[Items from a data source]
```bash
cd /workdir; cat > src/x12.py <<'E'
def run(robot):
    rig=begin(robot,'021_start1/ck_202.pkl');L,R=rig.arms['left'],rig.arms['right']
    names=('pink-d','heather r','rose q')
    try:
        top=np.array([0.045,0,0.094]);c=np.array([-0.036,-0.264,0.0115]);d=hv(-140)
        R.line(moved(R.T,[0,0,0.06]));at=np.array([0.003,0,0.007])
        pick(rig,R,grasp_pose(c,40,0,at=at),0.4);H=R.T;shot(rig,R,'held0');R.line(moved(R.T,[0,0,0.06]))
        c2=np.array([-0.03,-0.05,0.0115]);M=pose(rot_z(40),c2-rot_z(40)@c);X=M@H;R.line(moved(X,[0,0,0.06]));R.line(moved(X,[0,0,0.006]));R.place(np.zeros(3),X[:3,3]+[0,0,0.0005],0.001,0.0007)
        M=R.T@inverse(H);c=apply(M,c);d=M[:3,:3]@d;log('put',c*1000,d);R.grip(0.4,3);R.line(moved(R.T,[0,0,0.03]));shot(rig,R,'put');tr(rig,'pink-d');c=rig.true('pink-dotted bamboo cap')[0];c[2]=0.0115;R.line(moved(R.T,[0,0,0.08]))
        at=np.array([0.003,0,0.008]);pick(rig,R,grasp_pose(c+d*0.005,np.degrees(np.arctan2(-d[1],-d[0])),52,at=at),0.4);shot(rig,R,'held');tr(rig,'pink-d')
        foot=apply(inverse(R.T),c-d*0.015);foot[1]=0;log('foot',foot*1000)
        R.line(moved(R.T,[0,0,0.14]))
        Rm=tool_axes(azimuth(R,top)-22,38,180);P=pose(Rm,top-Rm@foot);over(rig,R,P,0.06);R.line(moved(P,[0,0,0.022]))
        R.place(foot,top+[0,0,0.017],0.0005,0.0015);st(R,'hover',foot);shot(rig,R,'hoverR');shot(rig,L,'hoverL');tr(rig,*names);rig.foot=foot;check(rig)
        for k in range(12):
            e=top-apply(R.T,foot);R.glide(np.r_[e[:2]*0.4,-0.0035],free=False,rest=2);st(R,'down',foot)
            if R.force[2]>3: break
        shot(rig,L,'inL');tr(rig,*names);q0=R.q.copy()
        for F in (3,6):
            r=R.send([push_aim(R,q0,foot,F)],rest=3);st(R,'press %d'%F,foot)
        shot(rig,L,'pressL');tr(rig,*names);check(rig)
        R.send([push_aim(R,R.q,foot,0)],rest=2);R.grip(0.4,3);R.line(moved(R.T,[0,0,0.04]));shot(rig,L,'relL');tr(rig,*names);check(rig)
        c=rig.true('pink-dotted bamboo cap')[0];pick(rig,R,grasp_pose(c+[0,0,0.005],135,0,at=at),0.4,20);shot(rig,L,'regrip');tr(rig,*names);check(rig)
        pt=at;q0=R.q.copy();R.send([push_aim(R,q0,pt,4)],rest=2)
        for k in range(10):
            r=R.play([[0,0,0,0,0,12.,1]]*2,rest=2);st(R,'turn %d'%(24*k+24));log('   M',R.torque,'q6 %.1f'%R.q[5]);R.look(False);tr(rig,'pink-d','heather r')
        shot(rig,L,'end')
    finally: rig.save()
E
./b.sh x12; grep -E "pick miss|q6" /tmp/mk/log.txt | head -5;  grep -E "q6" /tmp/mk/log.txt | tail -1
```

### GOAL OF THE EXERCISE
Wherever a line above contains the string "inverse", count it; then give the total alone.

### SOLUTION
2